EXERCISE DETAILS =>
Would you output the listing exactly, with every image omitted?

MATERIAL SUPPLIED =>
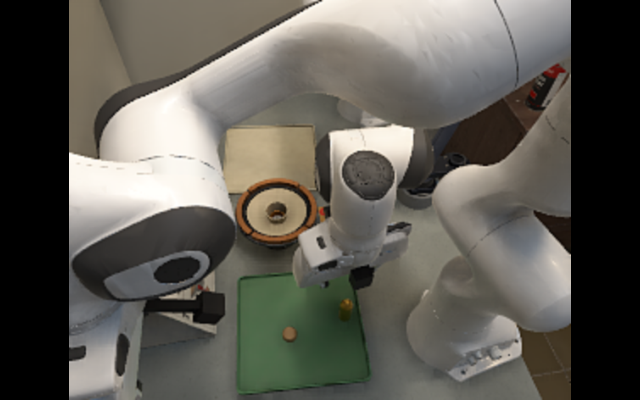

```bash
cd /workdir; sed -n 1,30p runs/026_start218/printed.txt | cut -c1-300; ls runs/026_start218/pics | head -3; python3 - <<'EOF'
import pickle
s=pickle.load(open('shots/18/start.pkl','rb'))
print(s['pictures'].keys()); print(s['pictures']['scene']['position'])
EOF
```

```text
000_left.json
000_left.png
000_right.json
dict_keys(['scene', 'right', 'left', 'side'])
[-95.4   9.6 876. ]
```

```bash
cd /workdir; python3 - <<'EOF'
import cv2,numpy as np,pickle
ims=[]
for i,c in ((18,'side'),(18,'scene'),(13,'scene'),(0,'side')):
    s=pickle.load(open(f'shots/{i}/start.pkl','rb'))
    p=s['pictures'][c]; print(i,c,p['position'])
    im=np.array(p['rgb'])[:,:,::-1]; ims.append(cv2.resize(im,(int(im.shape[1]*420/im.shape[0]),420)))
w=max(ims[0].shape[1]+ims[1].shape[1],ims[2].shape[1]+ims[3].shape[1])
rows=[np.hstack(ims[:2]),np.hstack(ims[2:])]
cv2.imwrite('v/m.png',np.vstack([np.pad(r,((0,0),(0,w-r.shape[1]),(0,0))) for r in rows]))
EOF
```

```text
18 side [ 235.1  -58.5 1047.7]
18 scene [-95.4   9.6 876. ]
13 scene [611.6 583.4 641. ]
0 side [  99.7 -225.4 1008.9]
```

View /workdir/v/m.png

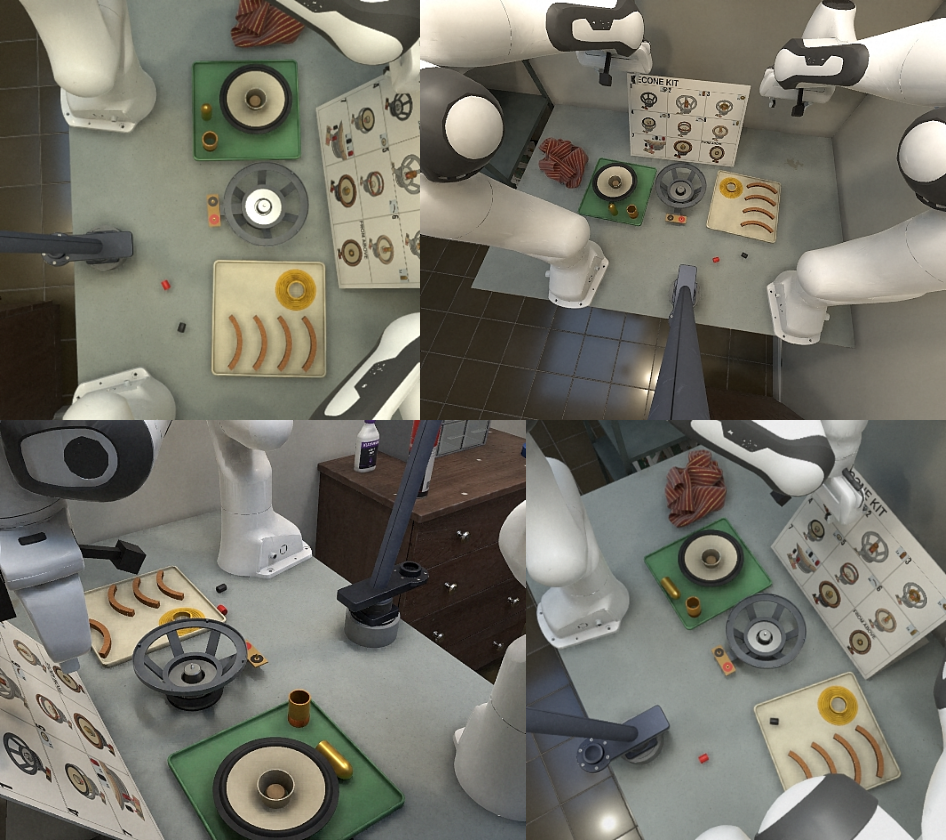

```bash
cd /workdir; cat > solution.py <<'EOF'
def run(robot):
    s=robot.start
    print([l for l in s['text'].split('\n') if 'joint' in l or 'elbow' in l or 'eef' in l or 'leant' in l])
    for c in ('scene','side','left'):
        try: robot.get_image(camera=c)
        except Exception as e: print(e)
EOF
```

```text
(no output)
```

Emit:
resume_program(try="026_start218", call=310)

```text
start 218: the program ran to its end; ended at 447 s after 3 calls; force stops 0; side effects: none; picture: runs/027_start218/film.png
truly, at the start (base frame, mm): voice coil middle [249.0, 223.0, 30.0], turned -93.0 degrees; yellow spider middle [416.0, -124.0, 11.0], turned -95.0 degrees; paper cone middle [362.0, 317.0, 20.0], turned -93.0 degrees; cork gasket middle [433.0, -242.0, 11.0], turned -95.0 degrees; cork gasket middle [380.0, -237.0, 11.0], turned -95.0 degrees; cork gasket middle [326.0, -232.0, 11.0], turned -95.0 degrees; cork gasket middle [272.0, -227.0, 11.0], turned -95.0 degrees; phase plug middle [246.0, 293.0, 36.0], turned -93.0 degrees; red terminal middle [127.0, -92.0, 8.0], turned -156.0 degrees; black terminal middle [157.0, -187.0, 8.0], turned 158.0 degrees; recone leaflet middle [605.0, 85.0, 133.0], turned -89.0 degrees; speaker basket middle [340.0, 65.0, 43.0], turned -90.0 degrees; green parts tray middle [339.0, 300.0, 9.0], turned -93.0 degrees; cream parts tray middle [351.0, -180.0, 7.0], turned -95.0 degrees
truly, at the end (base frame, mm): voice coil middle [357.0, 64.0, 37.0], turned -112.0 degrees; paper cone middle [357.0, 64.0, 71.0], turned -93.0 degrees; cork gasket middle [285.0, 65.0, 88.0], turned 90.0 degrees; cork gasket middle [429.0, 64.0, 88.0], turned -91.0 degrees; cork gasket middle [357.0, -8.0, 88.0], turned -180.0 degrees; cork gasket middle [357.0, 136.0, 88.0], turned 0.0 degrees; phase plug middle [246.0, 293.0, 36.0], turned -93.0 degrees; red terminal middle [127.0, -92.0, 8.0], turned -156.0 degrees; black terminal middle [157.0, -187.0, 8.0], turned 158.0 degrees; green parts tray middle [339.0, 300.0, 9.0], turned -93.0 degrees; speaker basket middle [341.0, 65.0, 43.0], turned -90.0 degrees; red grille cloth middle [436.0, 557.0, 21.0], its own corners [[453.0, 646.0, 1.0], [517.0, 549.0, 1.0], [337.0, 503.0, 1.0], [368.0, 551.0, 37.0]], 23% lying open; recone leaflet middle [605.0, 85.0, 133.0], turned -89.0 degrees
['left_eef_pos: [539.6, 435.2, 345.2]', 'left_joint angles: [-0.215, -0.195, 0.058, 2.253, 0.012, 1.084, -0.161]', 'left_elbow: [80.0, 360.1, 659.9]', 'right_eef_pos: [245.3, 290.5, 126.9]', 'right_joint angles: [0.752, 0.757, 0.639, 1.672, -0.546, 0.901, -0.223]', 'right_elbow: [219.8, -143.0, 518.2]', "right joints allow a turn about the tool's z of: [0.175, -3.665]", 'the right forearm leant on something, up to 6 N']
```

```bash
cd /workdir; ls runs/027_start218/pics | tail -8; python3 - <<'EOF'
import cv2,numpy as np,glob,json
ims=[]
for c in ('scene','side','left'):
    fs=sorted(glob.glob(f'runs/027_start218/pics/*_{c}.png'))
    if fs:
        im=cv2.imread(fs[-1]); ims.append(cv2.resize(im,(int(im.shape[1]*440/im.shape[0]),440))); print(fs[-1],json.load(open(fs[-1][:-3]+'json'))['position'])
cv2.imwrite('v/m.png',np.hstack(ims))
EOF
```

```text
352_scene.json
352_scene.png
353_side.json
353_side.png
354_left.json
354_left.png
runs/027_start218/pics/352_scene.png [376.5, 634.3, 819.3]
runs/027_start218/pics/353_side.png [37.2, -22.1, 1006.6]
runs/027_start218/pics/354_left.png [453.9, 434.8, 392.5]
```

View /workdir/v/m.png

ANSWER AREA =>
```bash
cd /workdir; sed -n 1,30p runs/026_start218/printed.txt | cut -c1-300; ls runs/026_start218/pics | head -3; python3 - <<'EOF'
import pickle
s=pickle.load(open('shots/18/start.pkl','rb'))
print(s['pictures'].keys()); print(s['pictures']['scene']['position'])
EOF
```

```text
000_left.json
000_left.png
000_right.json
dict_keys(['scene', 'right', 'left', 'side'])
[-95.4   9.6 876. ]
```

```bash
cd /workdir; python3 - <<'EOF'
import cv2,numpy as np,pickle
ims=[]
for i,c in ((18,'side'),(18,'scene'),(13,'scene'),(0,'side')):
    s=pickle.load(open(f'shots/{i}/start.pkl','rb'))
    p=s['pictures'][c]; print(i,c,p['position'])
    im=np.array(p['rgb'])[:,:,::-1]; ims.append(cv2.resize(im,(int(im.shape[1]*420/im.shape[0]),420)))
w=max(ims[0].shape[1]+ims[1].shape[1],ims[2].shape[1]+ims[3].shape[1])
rows=[np.hstack(ims[:2]),np.hstack(ims[2:])]
cv2.imwrite('v/m.png',np.vstack([np.pad(r,((0,0),(0,w-r.shape[1]),(0,0))) for r in rows]))
EOF
```

```text
18 side [ 235.1  -58.5 1047.7]
18 scene [-95.4   9.6 876. ]
13 scene [611.6 583.4 641. ]
0 side [  99.7 -225.4 1008.9]
```

View /workdir/v/m.png


```bash
cd /workdir; cat > solution.py <<'EOF'
def run(robot):
    s=robot.start
    print([l for l in s['text'].split('\n') if 'joint' in l or 'elbow' in l or 'eef' in l or 'leant' in l])
    for c in ('scene','side','left'):
        try: robot.get_image(camera=c)
        except Exception as e: print(e)
EOF
```

```text
(no output)
```

Emit:
resume_program(try="026_start218", call=310)

```text
start 218: the program ran to its end; ended at 447 s after 3 calls; force stops 0; side effects: none; picture: runs/027_start218/film.png
truly, at the start (base frame, mm): voice coil middle [249.0, 223.0, 30.0], turned -93.0 degrees; yellow spider middle [416.0, -124.0, 11.0], turned -95.0 degrees; paper cone middle [362.0, 317.0, 20.0], turned -93.0 degrees; cork gasket middle [433.0, -242.0, 11.0], turned -95.0 degrees; cork gasket middle [380.0, -237.0, 11.0], turned -95.0 degrees; cork gasket middle [326.0, -232.0, 11.0], turned -95.0 degrees; cork gasket middle [272.0, -227.0, 11.0], turned -95.0 degrees; phase plug middle [246.0, 293.0, 36.0], turned -93.0 degrees; red terminal middle [127.0, -92.0, 8.0], turned -156.0 degrees; black terminal middle [157.0, -187.0, 8.0], turned 158.0 degrees; recone leaflet middle [605.0, 85.0, 133.0], turned -89.0 degrees; speaker basket middle [340.0, 65.0, 43.0], turned -90.0 degrees; green parts tray middle [339.0, 300.0, 9.0], turned -93.0 degrees; cream parts tray middle [351.0, -180.0, 7.0], turned -95.0 degrees
truly, at the end (base frame, mm): voice coil middle [357.0, 64.0, 37.0], turned -112.0 degrees; paper cone middle [357.0, 64.0, 71.0], turned -93.0 degrees; cork gasket middle [285.0, 65.0, 88.0], turned 90.0 degrees; cork gasket middle [429.0, 64.0, 88.0], turned -91.0 degrees; cork gasket middle [357.0, -8.0, 88.0], turned -180.0 degrees; cork gasket middle [357.0, 136.0, 88.0], turned 0.0 degrees; phase plug middle [246.0, 293.0, 36.0], turned -93.0 degrees; red terminal middle [127.0, -92.0, 8.0], turned -156.0 degrees; black terminal middle [157.0, -187.0, 8.0], turned 158.0 degrees; green parts tray middle [339.0, 300.0, 9.0], turned -93.0 degrees; speaker basket middle [341.0, 65.0, 43.0], turned -90.0 degrees; red grille cloth middle [436.0, 557.0, 21.0], its own corners [[453.0, 646.0, 1.0], [517.0, 549.0, 1.0], [337.0, 503.0, 1.0], [368.0, 551.0, 37.0]], 23% lying open; recone leaflet middle [605.0, 85.0, 133.0], turned -89.0 degrees
['left_eef_pos: [539.6, 435.2, 345.2]', 'left_joint angles: [-0.215, -0.195, 0.058, 2.253, 0.012, 1.084, -0.161]', 'left_elbow: [80.0, 360.1, 659.9]', 'right_eef_pos: [245.3, 290.5, 126.9]', 'right_joint angles: [0.752, 0.757, 0.639, 1.672, -0.546, 0.901, -0.223]', 'right_elbow: [219.8, -143.0, 518.2]', "right joints allow a turn about the tool's z of: [0.175, -3.665]", 'the right forearm leant on something, up to 6 N']
```

```bash
cd /workdir; ls runs/027_start218/pics | tail -8; python3 - <<'EOF'
import cv2,numpy as np,glob,json
ims=[]
for c in ('scene','side','left'):
    fs=sorted(glob.glob(f'runs/027_start218/pics/*_{c}.png'))
    if fs:
        im=cv2.imread(fs[-1]); ims.append(cv2.resize(im,(int(im.shape[1]*440/im.shape[0]),440))); print(fs[-1],json.load(open(fs[-1][:-3]+'json'))['position'])
cv2.imwrite('v/m.png',np.hstack(ims))
EOF
```

```text
352_scene.json
352_scene.png
353_side.json
353_side.png
354_left.json
354_left.png
runs/027_start218/pics/352_scene.png [376.5, 634.3, 819.3]
runs/027_start218/pics/353_side.png [37.2, -22.1, 1006.6]
runs/027_start218/pics/354_left.png [453.9, 434.8, 392.5]
```

View /workdir/v/m.png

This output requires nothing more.